L'Europe

Le Royaume-Uni suivra-t-il la voie de Washington ? Le Conseil des lords débat du classement des Frères musulmans


Le dossier des Frères musulmans est revenu au premier plan du débat politique au Royaume-Uni, au milieu de questions sur la possibilité que Londres emboîte le pas à Washington en classant certaines branches du mouvement comme organisations terroristes.

Lundi, la Chambre des lords au Parlement britannique a tenu un large débat sur la position du gouvernement concernant le document publié par la Maison-Blanche le 24 novembre dernier au sujet de l’organisation des Frères musulmans, selon le site du Conseil.

Ce jour-là, le président américain Donald Trump avait signé un décret exécutif lançant une procédure visant à désigner certaines branches des Frères musulmans comme organisations terroristes étrangères et entités terroristes mondiales soumises à des sanctions spécifiques.

Appels à classer les Frères musulmans

Le lord conservateur Dean Aaron Goodson a interrogé le gouvernement britannique sur son évaluation de ce document et sur l’éventualité d’adopter une classification similaire à l’égard des Frères musulmans.

Il a rappelé que le Parlement avait déjà débattu, à plusieurs reprises, de certaines organisations, telles que les Gardiens de la révolution iraniens et le Front Polisario, en plus de groupes d’extrême droite, il y a quelques semaines.

Il a estimé que la question des Frères musulmans n’était pas uniquement d’ordre sécuritaire, mais également politique, et liée à ce qu’il a décrit comme « l’agenda sectaire » du mouvement, que l’administration Trump considère impliqué dans des activités terroristes.

Il a ajouté que le sujet ne concernait pas seulement Washington, soulignant que plusieurs alliés européens majeurs avaient publié des rapports sur les Frères musulmans, notamment le ministère français de l’Intérieur l’an dernier, ainsi que le gouvernement fédéral allemand et ses institutions chargées de la protection de la Constitution.
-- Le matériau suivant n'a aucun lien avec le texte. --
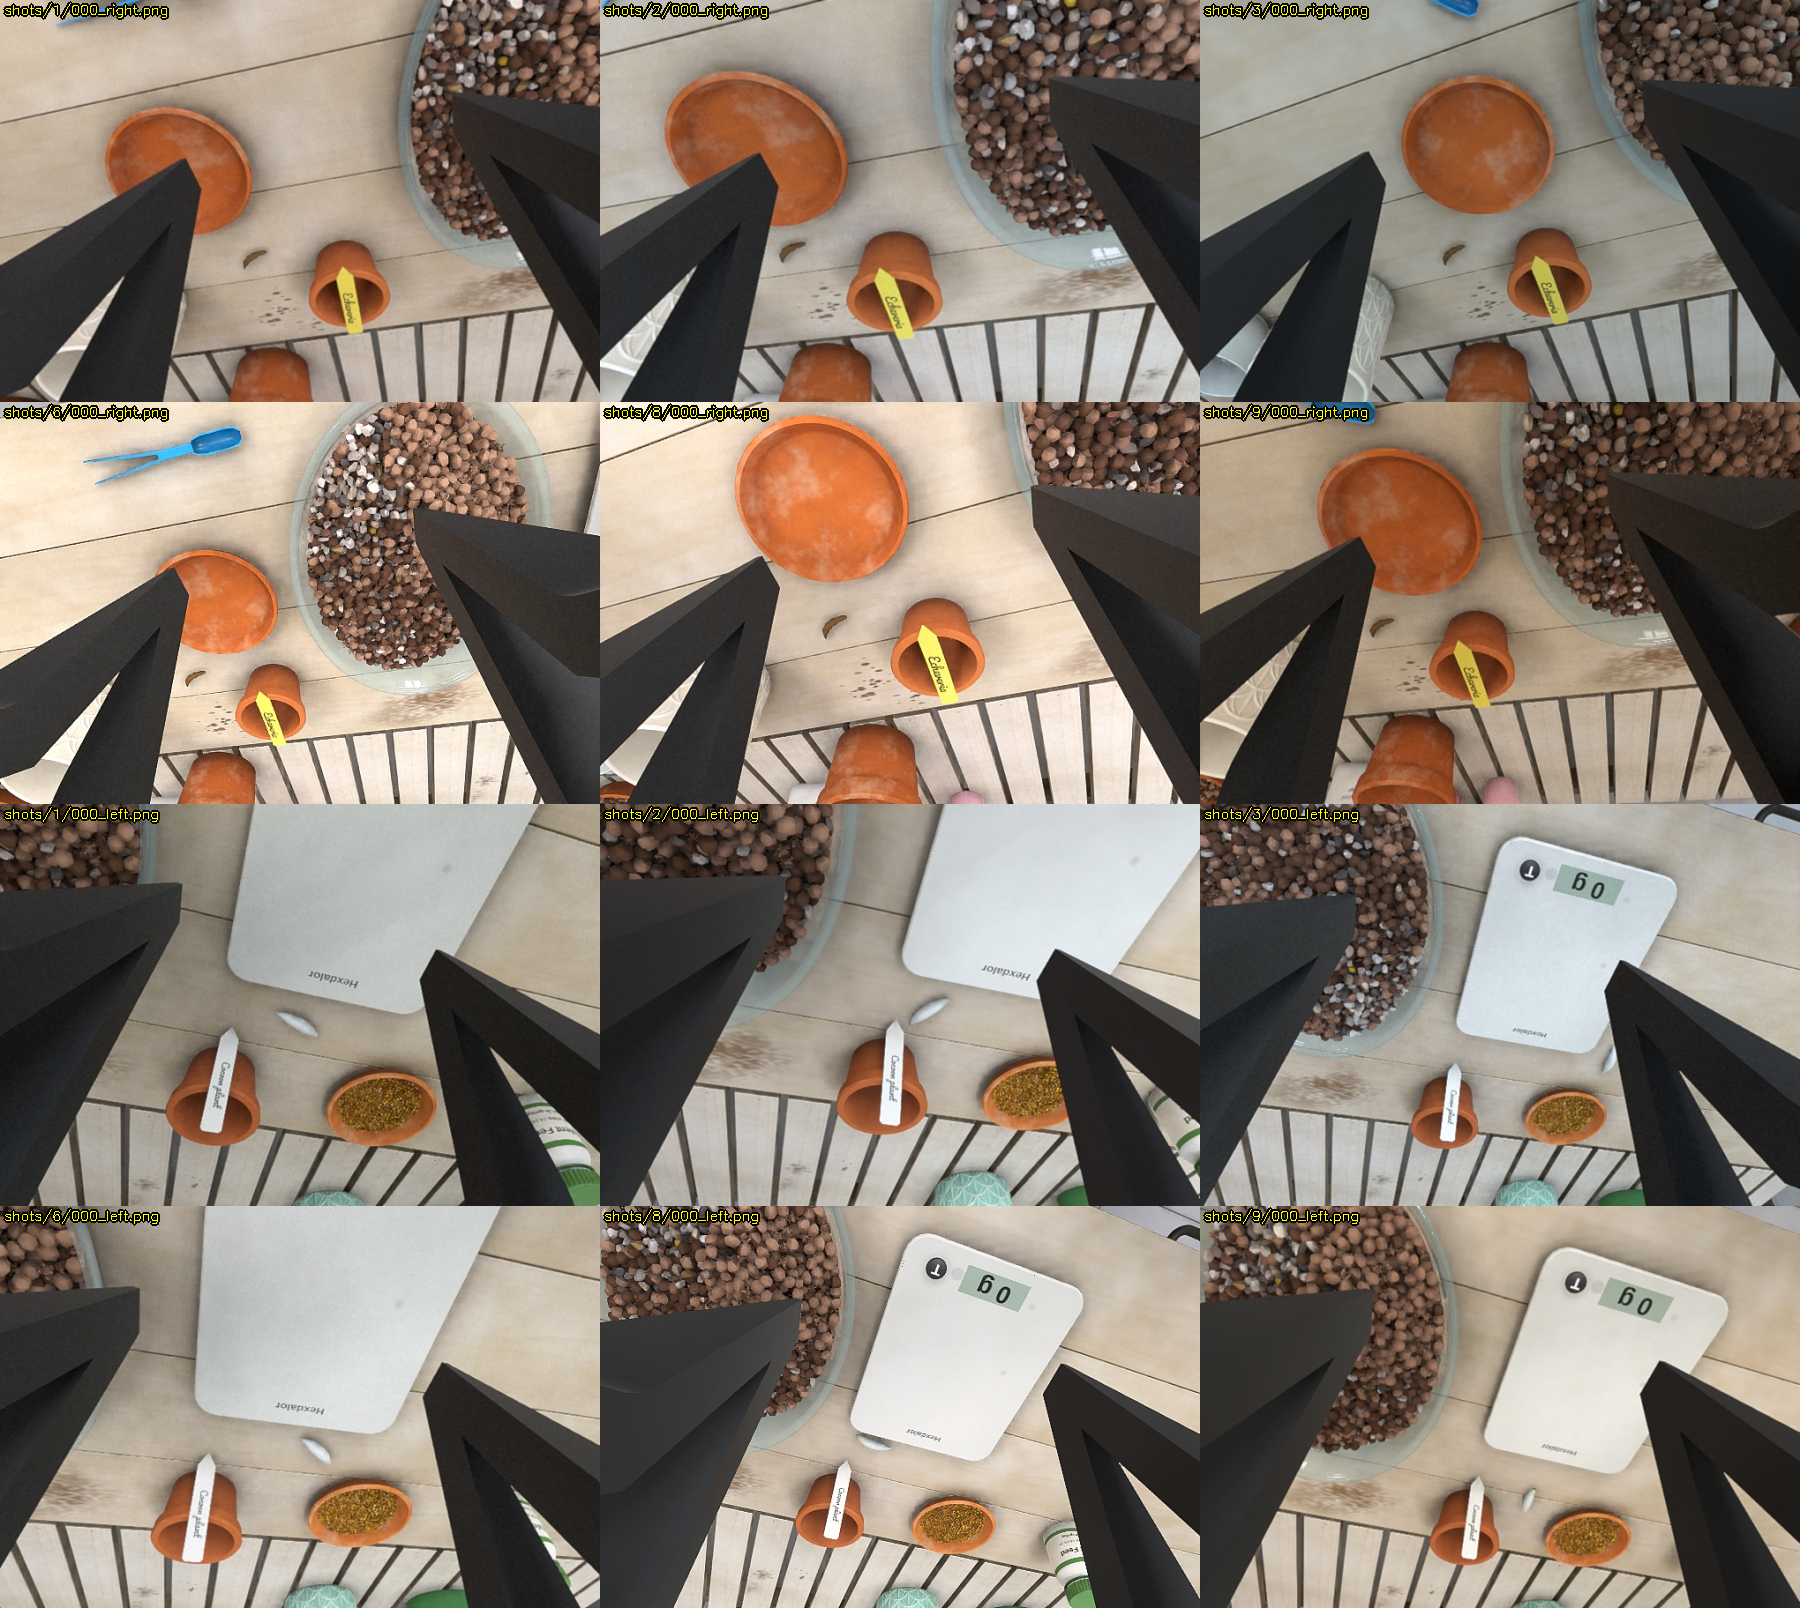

Dans ce contexte, Goodson s’est demandé pourquoi le Royaume-Uni apparaissait désormais comme une exception, faute d’analyse complète de l’ampleur de la menace que représenterait cette organisation au niveau national et international.

De son côté, le ministre d’État au ministère de l’Intérieur, Hanson of Flint (Parti travailliste), a affirmé que le Royaume-Uni n’était pas « une exception », expliquant que le rapport de l’administration américaine n’était pas encore finalisé et que la question du classement restait à l’étude.

Il a confirmé que le gouvernement disposait de multiples outils législatifs et sécuritaires pour faire face à toute menace potentielle.

D’autres entités évoquées

Au cours de la séance, la baronne conservatrice Sayeeda Verma a exprimé des inquiétudes au sujet de l’organisation « Jamaat-e-Islami » au Royaume-Uni, mettant en garde contre son influence et sa possible implication dans des élections au Bangladesh.

Elle a demandé si le ministre envisagerait également avec sérieux cette organisation au Royaume-Uni, étant donné son influence actuelle sur certaines entités et la possibilité qu’elle interfère dans les élections au Bangladesh.

Le ministre a répondu que le gouvernement réexaminera constamment la situation de toutes les organisations, rappelant une décision antérieure d’interdire le mouvement « Palestine Action », et soulignant que ces questions faisaient l’objet d’une évaluation permanente.

La menace des Frères musulmans

Le lord indépendant Walney a, pour sa part, posé la question de savoir si le gouvernement reconnaissait la menace représentée par les Frères musulmans et les organisations liées, notamment leurs tentatives présumées de saper les institutions démocratiques.

Flint a déclaré qu’un large éventail de pouvoirs juridiques permettait de lutter contre l’extrémisme, y compris la réglementation des associations caritatives, la surveillance des médias, de l’éducation et de l’immigration, ainsi que l’application de lois relatives à l’incitation au terrorisme et à l’ordre public.

Le débat a également porté sur l’efficacité des interdictions, certains soulignant que les groupes extrémistes changent souvent de nom pour réapparaître sous d’autres formes.

La question de la surveillance des associations caritatives liées aux Frères musulmans a aussi été évoquée. Le ministre a indiqué que la Commission des œuvres caritatives suivait ce dossier de près et qu’elle était l’instance habilitée à statuer sur leur statut juridique.

En conclusion, Hanson of Flint a réaffirmé que la question de la désignation des Frères musulmans restait en cours d’examen et que tout éventuel décision serait prise dans l’intérêt du Royaume-Uni, en coordination avec ses partenaires européens et les États-Unis, tout en s’abstenant de commenter les détails sécuritaires sensibles pour le moment.